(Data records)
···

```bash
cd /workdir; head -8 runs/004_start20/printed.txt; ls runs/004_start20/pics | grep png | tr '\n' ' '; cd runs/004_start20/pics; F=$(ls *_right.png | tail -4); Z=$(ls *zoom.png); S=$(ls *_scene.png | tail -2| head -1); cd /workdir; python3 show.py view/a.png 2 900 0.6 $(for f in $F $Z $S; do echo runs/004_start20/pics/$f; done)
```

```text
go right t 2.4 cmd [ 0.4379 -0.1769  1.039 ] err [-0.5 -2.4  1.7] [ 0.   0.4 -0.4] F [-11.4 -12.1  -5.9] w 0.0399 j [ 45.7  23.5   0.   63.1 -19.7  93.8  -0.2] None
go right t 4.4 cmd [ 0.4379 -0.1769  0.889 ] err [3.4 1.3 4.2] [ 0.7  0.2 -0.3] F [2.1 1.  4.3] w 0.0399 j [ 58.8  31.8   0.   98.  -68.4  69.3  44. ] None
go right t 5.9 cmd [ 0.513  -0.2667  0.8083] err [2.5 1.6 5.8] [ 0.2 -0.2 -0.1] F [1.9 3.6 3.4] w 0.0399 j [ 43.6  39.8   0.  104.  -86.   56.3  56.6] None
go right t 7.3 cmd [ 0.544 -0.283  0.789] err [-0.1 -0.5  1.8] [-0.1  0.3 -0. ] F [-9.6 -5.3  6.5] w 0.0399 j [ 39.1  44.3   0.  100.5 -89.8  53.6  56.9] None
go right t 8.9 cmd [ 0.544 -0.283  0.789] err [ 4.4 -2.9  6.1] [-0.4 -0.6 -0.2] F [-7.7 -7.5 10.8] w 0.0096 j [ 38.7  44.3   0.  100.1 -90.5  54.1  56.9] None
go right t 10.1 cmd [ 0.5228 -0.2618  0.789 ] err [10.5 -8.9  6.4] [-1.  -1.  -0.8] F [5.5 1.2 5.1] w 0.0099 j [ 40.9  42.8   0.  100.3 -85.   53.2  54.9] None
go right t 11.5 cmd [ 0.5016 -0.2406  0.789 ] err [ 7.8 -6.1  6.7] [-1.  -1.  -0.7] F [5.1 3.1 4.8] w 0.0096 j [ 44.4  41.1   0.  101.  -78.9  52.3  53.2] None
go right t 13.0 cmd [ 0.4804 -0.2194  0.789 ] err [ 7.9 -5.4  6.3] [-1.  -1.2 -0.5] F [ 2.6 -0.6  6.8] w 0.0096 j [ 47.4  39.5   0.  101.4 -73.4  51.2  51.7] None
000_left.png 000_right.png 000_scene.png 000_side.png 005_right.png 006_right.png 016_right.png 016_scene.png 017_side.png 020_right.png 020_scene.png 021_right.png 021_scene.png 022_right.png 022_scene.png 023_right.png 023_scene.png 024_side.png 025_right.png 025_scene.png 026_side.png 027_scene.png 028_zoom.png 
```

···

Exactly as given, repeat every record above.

```bash
cd /workdir; head -8 runs/004_start20/printed.txt; ls runs/004_start20/pics | grep png | tr '\n' ' '; cd runs/004_start20/pics; F=$(ls *_right.png | tail -4); Z=$(ls *zoom.png); S=$(ls *_scene.png | tail -2| head -1); cd /workdir; python3 show.py view/a.png 2 900 0.6 $(for f in $F $Z $S; do echo runs/004_start20/pics/$f; done)
```

```text
go right t 2.4 cmd [ 0.4379 -0.1769  1.039 ] err [-0.5 -2.4  1.7] [ 0.   0.4 -0.4] F [-11.4 -12.1  -5.9] w 0.0399 j [ 45.7  23.5   0.   63.1 -19.7  93.8  -0.2] None
go right t 4.4 cmd [ 0.4379 -0.1769  0.889 ] err [3.4 1.3 4.2] [ 0.7  0.2 -0.3] F [2.1 1.  4.3] w 0.0399 j [ 58.8  31.8   0.   98.  -68.4  69.3  44. ] None
go right t 5.9 cmd [ 0.513  -0.2667  0.8083] err [2.5 1.6 5.8] [ 0.2 -0.2 -0.1] F [1.9 3.6 3.4] w 0.0399 j [ 43.6  39.8   0.  104.  -86.   56.3  56.6] None
go right t 7.3 cmd [ 0.544 -0.283  0.789] err [-0.1 -0.5  1.8] [-0.1  0.3 -0. ] F [-9.6 -5.3  6.5] w 0.0399 j [ 39.1  44.3   0.  100.5 -89.8  53.6  56.9] None
go right t 8.9 cmd [ 0.544 -0.283  0.789] err [ 4.4 -2.9  6.1] [-0.4 -0.6 -0.2] F [-7.7 -7.5 10.8] w 0.0096 j [ 38.7  44.3   0.  100.1 -90.5  54.1  56.9] None
go right t 10.1 cmd [ 0.5228 -0.2618  0.789 ] err [10.5 -8.9  6.4] [-1.  -1.  -0.8] F [5.5 1.2 5.1] w 0.0099 j [ 40.9  42.8   0.  100.3 -85.   53.2  54.9] None
go right t 11.5 cmd [ 0.5016 -0.2406  0.789 ] err [ 7.8 -6.1  6.7] [-1.  -1.  -0.7] F [5.1 3.1 4.8] w 0.0096 j [ 44.4  41.1   0.  101.  -78.9  52.3  53.2] None
go right t 13.0 cmd [ 0.4804 -0.2194  0.789 ] err [ 7.9 -5.4  6.3] [-1.  -1.2 -0.5] F [ 2.6 -0.6  6.8] w 0.0096 j [ 47.4  39.5   0.  101.4 -73.4  51.2  51.7] None
000_left.png 000_right.png 000_scene.png 000_side.png 005_right.png 006_right.png 016_right.png 016_scene.png 017_side.png 020_right.png 020_scene.png 021_right.png 021_scene.png 022_right.png 022_scene.png 023_right.png 023_scene.png 024_side.png 025_right.png 025_scene.png 026_side.png 027_scene.png 028_zoom.png 
```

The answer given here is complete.